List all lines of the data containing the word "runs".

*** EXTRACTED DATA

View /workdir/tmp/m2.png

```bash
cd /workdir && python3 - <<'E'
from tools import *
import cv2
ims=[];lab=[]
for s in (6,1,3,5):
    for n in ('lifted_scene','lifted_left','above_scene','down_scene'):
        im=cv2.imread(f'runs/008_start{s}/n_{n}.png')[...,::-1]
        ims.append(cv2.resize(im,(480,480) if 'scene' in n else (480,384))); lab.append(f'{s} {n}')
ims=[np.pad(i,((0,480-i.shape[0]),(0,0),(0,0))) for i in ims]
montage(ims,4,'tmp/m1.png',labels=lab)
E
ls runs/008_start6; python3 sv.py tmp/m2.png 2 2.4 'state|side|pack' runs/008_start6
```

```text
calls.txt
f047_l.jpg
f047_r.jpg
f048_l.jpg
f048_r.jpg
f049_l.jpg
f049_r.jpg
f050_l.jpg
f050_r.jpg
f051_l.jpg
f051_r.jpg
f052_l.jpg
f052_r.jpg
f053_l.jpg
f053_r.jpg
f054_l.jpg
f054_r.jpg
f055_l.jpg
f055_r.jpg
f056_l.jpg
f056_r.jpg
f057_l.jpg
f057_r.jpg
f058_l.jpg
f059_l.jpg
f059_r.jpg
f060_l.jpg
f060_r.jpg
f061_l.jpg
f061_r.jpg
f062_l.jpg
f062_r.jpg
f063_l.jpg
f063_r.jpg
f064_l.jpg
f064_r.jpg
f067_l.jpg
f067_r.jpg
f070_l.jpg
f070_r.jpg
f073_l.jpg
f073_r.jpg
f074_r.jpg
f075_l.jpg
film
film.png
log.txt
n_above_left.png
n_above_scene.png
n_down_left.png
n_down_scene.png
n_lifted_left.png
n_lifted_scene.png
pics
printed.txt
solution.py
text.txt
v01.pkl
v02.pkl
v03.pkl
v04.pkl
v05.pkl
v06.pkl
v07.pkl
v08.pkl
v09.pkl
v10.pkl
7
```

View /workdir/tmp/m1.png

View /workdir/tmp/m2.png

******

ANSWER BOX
        im=cv2.imread(f'runs/008_start{s}/n_{n}.png')[...,::-1]
ls runs/008_start6; python3 sv.py tmp/m2.png 2 2.4 'state|side|pack' runs/008_start6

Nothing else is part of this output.